Reversal is ordered upon the ground that the foregoing evidence is insufficient to sustain the conviction upon a plea of guilty before the court.
The question is not whether a defendant pleading guilty to a felony before the court may waive the introduction of sufficient evidence to establish his guilt, but whether he may waive the presence of the witnesses and agree to the introduction of their statements.
If a defendant asserting his innocence at a jury trial may waive the appearance of a witness and agree to his statement being used as evidence, or agree that if present the witness would testify to certain facts, no valid reason appears why a defendant pleading guilty before the court cannot do likewise.
To say that the statement of a witness introduced pursuant to such agreement is not evidence is to deny that the appearance of the witness may be waived.
The question of whether or not the examining trial testimony and the report of the chemist, admitted pursuant to such agree*411ment, were of probative value was resolved in Ex parte Clark, 164 Tex. Cr. R. 385, 299 S.W. 2d 128; Pitcock v. State, 168 Tex. Cr. Rep. 129, 324 S.W. 2d 866; and Pitcock v. State, 168 Tex. Cr. Rep. 223, 324 S.W. 2d 867.
Under these authorities, only the portion of the reproduced testimony of Officer Chavez to the effect that the chemist to whom he delivered it “ran an analysis on the capsule and found it contained heroin” implied the possession of information rather than the possession of knowledge. Though Officer Chavez had testified in person at appellant’s trial, his statement as to what the chemist found would have had no probative value. Pitcock v. State, 168 Tex. Cr. Rep. 223, 324 S.W. 2d 866.
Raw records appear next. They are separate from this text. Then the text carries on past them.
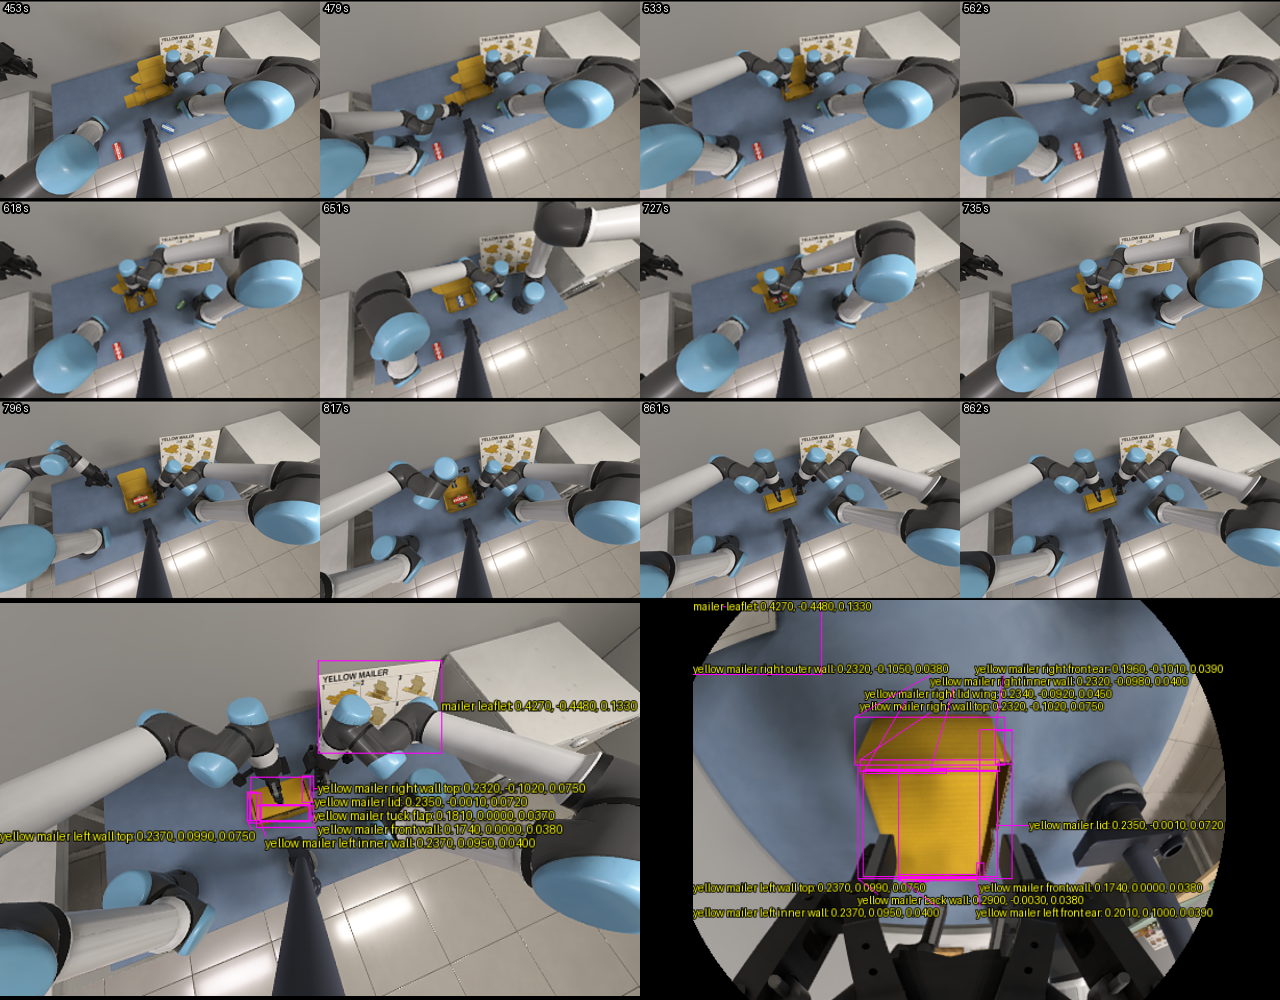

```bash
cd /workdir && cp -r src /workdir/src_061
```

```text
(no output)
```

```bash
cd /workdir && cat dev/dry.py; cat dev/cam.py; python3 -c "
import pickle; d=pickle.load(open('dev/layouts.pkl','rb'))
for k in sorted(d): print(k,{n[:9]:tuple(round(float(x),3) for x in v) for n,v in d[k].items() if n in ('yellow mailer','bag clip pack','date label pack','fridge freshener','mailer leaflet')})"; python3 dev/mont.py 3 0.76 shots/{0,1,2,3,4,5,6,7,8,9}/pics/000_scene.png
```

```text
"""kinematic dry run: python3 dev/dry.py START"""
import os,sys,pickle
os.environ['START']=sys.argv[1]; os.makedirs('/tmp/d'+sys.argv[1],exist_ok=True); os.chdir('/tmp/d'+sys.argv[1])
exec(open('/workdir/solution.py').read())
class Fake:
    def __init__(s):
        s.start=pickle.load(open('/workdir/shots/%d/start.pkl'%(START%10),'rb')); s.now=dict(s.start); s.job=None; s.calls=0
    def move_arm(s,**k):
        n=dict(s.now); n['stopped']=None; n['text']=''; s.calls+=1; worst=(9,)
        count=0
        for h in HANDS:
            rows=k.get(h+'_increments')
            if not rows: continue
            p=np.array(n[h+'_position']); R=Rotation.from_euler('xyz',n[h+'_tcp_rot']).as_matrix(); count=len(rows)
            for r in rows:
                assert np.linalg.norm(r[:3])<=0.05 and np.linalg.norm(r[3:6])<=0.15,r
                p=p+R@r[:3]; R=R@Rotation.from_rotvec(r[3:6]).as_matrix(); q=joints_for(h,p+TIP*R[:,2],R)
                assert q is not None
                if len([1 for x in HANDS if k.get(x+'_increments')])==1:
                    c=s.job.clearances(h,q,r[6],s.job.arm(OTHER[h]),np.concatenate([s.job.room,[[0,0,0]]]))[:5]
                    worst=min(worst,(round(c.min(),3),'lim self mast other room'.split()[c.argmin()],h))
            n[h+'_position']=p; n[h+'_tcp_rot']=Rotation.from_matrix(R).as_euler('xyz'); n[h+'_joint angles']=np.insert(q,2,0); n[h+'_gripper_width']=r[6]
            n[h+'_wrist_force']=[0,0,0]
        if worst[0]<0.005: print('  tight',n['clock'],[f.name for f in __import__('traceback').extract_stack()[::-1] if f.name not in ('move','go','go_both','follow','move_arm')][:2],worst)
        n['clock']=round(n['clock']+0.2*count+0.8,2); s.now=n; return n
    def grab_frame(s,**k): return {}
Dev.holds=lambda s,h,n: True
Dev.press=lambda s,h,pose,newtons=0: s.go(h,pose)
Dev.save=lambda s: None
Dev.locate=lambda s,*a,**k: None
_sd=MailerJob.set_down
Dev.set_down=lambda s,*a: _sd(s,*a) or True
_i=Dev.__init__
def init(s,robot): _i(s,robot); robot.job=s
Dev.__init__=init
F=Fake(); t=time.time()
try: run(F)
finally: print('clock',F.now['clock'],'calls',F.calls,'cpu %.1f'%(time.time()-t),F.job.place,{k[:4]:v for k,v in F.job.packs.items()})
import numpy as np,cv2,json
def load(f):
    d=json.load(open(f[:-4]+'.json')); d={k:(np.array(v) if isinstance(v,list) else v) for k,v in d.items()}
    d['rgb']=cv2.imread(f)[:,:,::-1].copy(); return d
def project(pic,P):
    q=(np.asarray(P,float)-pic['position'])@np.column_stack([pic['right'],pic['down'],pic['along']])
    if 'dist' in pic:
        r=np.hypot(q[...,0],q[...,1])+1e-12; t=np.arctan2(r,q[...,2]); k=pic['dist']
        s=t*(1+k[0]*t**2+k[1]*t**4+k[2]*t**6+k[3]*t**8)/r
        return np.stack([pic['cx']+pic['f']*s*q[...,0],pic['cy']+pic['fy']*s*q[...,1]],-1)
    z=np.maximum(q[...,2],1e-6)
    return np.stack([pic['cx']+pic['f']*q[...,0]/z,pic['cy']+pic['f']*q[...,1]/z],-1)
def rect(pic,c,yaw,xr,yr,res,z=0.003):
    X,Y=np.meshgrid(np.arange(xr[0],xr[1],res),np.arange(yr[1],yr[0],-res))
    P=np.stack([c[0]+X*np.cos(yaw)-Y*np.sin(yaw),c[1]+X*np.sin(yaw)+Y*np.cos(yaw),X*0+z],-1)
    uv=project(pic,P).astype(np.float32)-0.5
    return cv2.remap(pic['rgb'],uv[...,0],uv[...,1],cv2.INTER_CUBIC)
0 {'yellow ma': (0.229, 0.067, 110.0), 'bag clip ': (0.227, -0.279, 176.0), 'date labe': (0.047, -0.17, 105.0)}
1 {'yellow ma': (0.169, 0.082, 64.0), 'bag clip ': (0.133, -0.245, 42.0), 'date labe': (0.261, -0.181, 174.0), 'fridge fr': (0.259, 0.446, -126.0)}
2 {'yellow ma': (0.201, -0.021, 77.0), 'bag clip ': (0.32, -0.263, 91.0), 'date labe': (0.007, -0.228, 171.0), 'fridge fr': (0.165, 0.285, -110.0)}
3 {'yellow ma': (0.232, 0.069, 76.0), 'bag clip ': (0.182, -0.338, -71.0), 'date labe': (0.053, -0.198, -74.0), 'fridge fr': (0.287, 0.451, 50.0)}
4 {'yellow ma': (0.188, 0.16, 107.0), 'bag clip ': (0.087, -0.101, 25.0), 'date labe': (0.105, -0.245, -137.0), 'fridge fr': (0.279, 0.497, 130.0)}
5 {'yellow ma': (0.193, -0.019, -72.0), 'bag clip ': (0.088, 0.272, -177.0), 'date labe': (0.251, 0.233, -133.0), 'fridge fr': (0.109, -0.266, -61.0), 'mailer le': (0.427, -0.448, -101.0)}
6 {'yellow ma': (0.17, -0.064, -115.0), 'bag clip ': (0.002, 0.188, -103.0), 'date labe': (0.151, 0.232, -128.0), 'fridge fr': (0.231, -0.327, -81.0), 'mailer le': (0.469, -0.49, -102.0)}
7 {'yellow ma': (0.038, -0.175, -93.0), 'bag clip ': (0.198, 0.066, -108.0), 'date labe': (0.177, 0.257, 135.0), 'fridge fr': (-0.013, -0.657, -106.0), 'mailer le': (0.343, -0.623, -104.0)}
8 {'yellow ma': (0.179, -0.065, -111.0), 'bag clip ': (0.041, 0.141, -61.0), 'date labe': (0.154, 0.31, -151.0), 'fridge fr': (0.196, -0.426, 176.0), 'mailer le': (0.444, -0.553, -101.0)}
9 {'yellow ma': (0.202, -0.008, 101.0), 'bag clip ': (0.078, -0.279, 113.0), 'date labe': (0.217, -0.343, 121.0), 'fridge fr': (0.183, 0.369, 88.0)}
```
The report of the chemist who received the capsule and found it to contain heroin implied the possession of knowledge and, being admitted by agreement, was evidence of probative value.
As to appellant being admonished by the court of the consequences of her plea of guilty, the judgment recites that this was done and there is no bill of exception showing the contrary, as there was in Alexander v. State, 163 Tex. Cr. R. 53, 288 S.W. 2d 779.
The judgment should be affirmed.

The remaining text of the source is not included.